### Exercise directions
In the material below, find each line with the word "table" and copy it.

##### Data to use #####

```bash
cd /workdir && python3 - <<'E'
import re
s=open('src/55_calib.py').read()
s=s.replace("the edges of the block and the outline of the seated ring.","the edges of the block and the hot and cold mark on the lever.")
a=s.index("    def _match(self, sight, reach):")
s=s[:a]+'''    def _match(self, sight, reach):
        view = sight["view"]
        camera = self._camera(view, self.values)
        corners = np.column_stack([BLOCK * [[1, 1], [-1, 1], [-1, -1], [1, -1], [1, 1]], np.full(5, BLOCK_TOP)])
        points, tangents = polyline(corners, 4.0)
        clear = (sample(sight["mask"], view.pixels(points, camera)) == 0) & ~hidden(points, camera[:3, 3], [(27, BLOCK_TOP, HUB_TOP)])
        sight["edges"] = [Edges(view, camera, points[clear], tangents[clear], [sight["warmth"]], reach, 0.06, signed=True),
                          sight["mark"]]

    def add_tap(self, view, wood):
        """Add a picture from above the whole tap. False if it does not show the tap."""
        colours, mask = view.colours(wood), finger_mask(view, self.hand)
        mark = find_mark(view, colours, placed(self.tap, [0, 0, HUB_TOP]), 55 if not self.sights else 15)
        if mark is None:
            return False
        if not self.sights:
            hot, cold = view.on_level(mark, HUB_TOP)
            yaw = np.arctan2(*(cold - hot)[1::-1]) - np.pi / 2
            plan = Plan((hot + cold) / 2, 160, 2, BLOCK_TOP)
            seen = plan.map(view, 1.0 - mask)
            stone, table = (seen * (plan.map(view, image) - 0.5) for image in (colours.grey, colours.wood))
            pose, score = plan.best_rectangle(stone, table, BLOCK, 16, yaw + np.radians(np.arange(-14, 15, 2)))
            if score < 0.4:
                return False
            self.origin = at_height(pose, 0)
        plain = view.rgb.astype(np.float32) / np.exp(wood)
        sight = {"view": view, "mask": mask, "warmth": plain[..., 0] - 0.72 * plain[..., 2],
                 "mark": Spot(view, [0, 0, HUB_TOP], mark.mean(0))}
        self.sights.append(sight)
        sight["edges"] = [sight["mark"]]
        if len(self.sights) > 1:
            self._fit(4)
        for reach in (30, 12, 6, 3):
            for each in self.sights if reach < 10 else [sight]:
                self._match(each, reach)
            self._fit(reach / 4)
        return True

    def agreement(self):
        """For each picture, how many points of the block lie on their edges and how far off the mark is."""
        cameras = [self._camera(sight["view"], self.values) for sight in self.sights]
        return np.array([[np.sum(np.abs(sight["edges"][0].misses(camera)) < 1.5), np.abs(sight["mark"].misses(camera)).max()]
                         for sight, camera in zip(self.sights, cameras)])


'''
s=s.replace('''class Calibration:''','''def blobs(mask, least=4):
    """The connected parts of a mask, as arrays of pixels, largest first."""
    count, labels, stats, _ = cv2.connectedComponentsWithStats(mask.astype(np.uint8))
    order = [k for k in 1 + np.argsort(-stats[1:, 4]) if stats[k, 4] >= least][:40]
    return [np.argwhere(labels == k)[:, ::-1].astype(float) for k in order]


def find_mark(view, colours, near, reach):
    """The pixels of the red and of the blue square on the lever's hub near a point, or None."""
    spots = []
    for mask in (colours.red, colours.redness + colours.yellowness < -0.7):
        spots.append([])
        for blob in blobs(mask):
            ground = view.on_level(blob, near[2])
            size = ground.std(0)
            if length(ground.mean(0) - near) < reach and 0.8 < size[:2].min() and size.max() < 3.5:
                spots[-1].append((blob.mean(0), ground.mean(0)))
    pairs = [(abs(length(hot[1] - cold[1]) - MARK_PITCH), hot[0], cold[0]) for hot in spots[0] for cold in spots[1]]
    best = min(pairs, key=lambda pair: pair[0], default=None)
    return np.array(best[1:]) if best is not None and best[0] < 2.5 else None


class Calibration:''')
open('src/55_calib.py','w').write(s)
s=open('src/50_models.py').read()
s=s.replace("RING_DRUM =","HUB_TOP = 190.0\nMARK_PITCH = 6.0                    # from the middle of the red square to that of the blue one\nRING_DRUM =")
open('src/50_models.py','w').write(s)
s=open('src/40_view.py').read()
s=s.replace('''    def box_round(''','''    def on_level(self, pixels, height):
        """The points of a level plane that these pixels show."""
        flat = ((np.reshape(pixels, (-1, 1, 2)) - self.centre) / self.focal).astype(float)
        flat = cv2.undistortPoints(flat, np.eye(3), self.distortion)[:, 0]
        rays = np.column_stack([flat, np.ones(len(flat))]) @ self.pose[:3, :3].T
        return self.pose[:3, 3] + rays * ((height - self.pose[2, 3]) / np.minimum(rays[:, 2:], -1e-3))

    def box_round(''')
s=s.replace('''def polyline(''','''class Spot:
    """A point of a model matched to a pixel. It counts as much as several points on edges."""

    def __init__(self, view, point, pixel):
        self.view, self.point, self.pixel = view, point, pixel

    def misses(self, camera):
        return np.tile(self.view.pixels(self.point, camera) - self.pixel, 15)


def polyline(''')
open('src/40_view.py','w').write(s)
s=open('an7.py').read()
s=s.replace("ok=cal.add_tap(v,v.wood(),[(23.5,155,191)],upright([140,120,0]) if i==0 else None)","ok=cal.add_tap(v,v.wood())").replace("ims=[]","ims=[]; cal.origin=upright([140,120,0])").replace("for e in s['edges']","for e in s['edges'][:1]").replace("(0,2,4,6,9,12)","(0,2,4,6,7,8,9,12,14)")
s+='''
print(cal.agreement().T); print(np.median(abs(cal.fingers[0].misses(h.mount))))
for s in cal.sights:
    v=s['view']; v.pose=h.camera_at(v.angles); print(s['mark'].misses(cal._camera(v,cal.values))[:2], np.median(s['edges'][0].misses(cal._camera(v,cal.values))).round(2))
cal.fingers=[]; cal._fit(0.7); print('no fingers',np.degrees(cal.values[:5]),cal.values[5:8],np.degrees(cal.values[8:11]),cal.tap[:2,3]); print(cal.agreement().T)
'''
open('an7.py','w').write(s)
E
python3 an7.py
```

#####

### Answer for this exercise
            stone, table = (seen * (plan.map(view, image) - 0.5) for image in (colours.grey, colours.wood))
            pose, score = plan.best_rectangle(stone, table, BLOCK, 16, yaw + np.radians(np.arange(-14, 15, 2)))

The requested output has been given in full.